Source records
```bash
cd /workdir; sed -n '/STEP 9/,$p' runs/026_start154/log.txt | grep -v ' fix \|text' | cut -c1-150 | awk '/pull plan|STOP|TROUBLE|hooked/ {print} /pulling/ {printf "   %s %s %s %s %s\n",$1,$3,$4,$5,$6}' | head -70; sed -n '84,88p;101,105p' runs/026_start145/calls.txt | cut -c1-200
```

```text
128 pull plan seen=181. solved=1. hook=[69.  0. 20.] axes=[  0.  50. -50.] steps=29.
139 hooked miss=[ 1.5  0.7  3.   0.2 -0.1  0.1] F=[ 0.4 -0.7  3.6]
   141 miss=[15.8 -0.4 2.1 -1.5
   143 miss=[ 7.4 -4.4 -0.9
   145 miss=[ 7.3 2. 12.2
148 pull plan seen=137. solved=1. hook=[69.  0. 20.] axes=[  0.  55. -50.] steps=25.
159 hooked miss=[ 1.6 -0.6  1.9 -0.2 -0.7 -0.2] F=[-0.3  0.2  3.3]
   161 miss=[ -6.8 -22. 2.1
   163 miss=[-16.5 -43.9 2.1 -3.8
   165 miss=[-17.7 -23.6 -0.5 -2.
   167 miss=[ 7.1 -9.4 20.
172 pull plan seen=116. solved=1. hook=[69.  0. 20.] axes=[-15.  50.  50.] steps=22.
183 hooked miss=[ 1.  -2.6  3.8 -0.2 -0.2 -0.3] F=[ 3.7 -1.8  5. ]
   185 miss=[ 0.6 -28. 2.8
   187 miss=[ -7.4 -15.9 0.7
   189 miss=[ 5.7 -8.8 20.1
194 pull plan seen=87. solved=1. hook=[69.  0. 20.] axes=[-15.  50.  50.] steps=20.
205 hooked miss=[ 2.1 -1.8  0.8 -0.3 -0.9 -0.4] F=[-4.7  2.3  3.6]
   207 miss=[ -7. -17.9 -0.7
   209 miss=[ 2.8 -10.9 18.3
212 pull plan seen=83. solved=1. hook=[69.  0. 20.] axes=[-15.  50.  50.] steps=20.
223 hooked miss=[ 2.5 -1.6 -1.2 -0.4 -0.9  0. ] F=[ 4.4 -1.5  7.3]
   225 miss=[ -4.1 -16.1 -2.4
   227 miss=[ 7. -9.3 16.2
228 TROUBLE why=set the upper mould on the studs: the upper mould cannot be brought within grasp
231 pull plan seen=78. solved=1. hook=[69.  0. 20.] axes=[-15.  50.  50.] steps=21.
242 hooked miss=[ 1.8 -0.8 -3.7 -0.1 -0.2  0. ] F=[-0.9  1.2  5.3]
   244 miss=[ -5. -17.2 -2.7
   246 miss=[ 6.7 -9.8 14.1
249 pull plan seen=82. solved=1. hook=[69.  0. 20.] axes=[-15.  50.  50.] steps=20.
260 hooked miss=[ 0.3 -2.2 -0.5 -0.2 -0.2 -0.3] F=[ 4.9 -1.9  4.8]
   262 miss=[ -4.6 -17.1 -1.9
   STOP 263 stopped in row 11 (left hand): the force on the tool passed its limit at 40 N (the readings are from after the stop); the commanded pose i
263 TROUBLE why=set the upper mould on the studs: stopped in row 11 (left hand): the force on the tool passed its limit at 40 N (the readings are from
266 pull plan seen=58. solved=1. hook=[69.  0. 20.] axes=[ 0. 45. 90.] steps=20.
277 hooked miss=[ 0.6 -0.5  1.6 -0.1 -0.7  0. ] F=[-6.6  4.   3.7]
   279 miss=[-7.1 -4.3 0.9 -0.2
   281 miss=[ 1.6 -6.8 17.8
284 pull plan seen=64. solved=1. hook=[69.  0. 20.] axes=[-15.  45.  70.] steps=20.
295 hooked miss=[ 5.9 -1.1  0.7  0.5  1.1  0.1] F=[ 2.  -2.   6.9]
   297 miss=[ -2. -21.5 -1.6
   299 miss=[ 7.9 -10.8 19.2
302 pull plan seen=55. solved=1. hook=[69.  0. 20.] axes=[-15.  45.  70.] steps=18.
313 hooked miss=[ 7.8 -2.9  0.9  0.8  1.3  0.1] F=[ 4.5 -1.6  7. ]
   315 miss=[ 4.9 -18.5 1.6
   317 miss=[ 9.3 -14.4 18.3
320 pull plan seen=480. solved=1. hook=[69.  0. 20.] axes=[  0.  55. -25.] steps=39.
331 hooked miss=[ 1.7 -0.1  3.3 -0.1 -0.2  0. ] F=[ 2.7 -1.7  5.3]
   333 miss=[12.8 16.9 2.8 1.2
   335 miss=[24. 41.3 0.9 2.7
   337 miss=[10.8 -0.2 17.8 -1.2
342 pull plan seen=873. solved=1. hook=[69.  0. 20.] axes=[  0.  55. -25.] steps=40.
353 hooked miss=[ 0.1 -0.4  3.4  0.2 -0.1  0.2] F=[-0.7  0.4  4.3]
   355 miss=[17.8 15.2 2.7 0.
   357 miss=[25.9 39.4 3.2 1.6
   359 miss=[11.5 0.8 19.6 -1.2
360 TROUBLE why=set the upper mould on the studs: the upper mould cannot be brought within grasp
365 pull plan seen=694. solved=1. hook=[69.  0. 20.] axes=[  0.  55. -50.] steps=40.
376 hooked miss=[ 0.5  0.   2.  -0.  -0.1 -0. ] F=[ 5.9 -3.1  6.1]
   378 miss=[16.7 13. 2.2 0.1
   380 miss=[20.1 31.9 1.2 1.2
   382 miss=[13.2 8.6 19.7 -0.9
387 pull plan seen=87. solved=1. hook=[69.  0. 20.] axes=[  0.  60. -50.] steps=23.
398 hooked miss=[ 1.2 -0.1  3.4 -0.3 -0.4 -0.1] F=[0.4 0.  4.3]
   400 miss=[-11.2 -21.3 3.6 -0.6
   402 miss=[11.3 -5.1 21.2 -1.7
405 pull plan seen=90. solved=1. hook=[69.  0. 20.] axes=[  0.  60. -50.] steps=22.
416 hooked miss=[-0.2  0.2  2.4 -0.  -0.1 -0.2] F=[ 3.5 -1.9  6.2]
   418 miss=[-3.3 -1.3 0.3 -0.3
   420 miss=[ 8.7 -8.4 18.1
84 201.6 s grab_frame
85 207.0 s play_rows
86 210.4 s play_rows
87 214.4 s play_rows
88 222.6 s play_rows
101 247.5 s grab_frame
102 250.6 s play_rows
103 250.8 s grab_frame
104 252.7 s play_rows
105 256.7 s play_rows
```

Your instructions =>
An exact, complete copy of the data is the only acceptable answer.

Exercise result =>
```bash
cd /workdir; sed -n '/STEP 9/,$p' runs/026_start154/log.txt | grep -v ' fix \|text' | cut -c1-150 | awk '/pull plan|STOP|TROUBLE|hooked/ {print} /pulling/ {printf "   %s %s %s %s %s\n",$1,$3,$4,$5,$6}' | head -70; sed -n '84,88p;101,105p' runs/026_start145/calls.txt | cut -c1-200
```

```text
128 pull plan seen=181. solved=1. hook=[69.  0. 20.] axes=[  0.  50. -50.] steps=29.
139 hooked miss=[ 1.5  0.7  3.   0.2 -0.1  0.1] F=[ 0.4 -0.7  3.6]
   141 miss=[15.8 -0.4 2.1 -1.5
   143 miss=[ 7.4 -4.4 -0.9
   145 miss=[ 7.3 2. 12.2
148 pull plan seen=137. solved=1. hook=[69.  0. 20.] axes=[  0.  55. -50.] steps=25.
159 hooked miss=[ 1.6 -0.6  1.9 -0.2 -0.7 -0.2] F=[-0.3  0.2  3.3]
   161 miss=[ -6.8 -22. 2.1
   163 miss=[-16.5 -43.9 2.1 -3.8
   165 miss=[-17.7 -23.6 -0.5 -2.
   167 miss=[ 7.1 -9.4 20.
172 pull plan seen=116. solved=1. hook=[69.  0. 20.] axes=[-15.  50.  50.] steps=22.
183 hooked miss=[ 1.  -2.6  3.8 -0.2 -0.2 -0.3] F=[ 3.7 -1.8  5. ]
   185 miss=[ 0.6 -28. 2.8
   187 miss=[ -7.4 -15.9 0.7
   189 miss=[ 5.7 -8.8 20.1
194 pull plan seen=87. solved=1. hook=[69.  0. 20.] axes=[-15.  50.  50.] steps=20.
205 hooked miss=[ 2.1 -1.8  0.8 -0.3 -0.9 -0.4] F=[-4.7  2.3  3.6]
   207 miss=[ -7. -17.9 -0.7
   209 miss=[ 2.8 -10.9 18.3
212 pull plan seen=83. solved=1. hook=[69.  0. 20.] axes=[-15.  50.  50.] steps=20.
223 hooked miss=[ 2.5 -1.6 -1.2 -0.4 -0.9  0. ] F=[ 4.4 -1.5  7.3]
   225 miss=[ -4.1 -16.1 -2.4
   227 miss=[ 7. -9.3 16.2
228 TROUBLE why=set the upper mould on the studs: the upper mould cannot be brought within grasp
231 pull plan seen=78. solved=1. hook=[69.  0. 20.] axes=[-15.  50.  50.] steps=21.
242 hooked miss=[ 1.8 -0.8 -3.7 -0.1 -0.2  0. ] F=[-0.9  1.2  5.3]
   244 miss=[ -5. -17.2 -2.7
   246 miss=[ 6.7 -9.8 14.1
249 pull plan seen=82. solved=1. hook=[69.  0. 20.] axes=[-15.  50.  50.] steps=20.
260 hooked miss=[ 0.3 -2.2 -0.5 -0.2 -0.2 -0.3] F=[ 4.9 -1.9  4.8]
   262 miss=[ -4.6 -17.1 -1.9
   STOP 263 stopped in row 11 (left hand): the force on the tool passed its limit at 40 N (the readings are from after the stop); the commanded pose i
263 TROUBLE why=set the upper mould on the studs: stopped in row 11 (left hand): the force on the tool passed its limit at 40 N (the readings are from
266 pull plan seen=58. solved=1. hook=[69.  0. 20.] axes=[ 0. 45. 90.] steps=20.
277 hooked miss=[ 0.6 -0.5  1.6 -0.1 -0.7  0. ] F=[-6.6  4.   3.7]
   279 miss=[-7.1 -4.3 0.9 -0.2
   281 miss=[ 1.6 -6.8 17.8
284 pull plan seen=64. solved=1. hook=[69.  0. 20.] axes=[-15.  45.  70.] steps=20.
295 hooked miss=[ 5.9 -1.1  0.7  0.5  1.1  0.1] F=[ 2.  -2.   6.9]
   297 miss=[ -2. -21.5 -1.6
   299 miss=[ 7.9 -10.8 19.2
302 pull plan seen=55. solved=1. hook=[69.  0. 20.] axes=[-15.  45.  70.] steps=18.
313 hooked miss=[ 7.8 -2.9  0.9  0.8  1.3  0.1] F=[ 4.5 -1.6  7. ]
   315 miss=[ 4.9 -18.5 1.6
   317 miss=[ 9.3 -14.4 18.3
320 pull plan seen=480. solved=1. hook=[69.  0. 20.] axes=[  0.  55. -25.] steps=39.
331 hooked miss=[ 1.7 -0.1  3.3 -0.1 -0.2  0. ] F=[ 2.7 -1.7  5.3]
   333 miss=[12.8 16.9 2.8 1.2
   335 miss=[24. 41.3 0.9 2.7
   337 miss=[10.8 -0.2 17.8 -1.2
342 pull plan seen=873. solved=1. hook=[69.  0. 20.] axes=[  0.  55. -25.] steps=40.
353 hooked miss=[ 0.1 -0.4  3.4  0.2 -0.1  0.2] F=[-0.7  0.4  4.3]
   355 miss=[17.8 15.2 2.7 0.
   357 miss=[25.9 39.4 3.2 1.6
   359 miss=[11.5 0.8 19.6 -1.2
360 TROUBLE why=set the upper mould on the studs: the upper mould cannot be brought within grasp
365 pull plan seen=694. solved=1. hook=[69.  0. 20.] axes=[  0.  55. -50.] steps=40.
376 hooked miss=[ 0.5  0.   2.  -0.  -0.1 -0. ] F=[ 5.9 -3.1  6.1]
   378 miss=[16.7 13. 2.2 0.1
   380 miss=[20.1 31.9 1.2 1.2
   382 miss=[13.2 8.6 19.7 -0.9
387 pull plan seen=87. solved=1. hook=[69.  0. 20.] axes=[  0.  60. -50.] steps=23.
398 hooked miss=[ 1.2 -0.1  3.4 -0.3 -0.4 -0.1] F=[0.4 0.  4.3]
   400 miss=[-11.2 -21.3 3.6 -0.6
   402 miss=[11.3 -5.1 21.2 -1.7
405 pull plan seen=90. solved=1. hook=[69.  0. 20.] axes=[  0.  60. -50.] steps=22.
416 hooked miss=[-0.2  0.2  2.4 -0.  -0.1 -0.2] F=[ 3.5 -1.9  6.2]
   418 miss=[-3.3 -1.3 0.3 -0.3
   420 miss=[ 8.7 -8.4 18.1
84 201.6 s grab_frame
85 207.0 s play_rows
86 210.4 s play_rows
87 214.4 s play_rows
88 222.6 s play_rows
101 247.5 s grab_frame
102 250.6 s play_rows
103 250.8 s grab_frame
104 252.7 s play_rows
105 256.7 s play_rows
```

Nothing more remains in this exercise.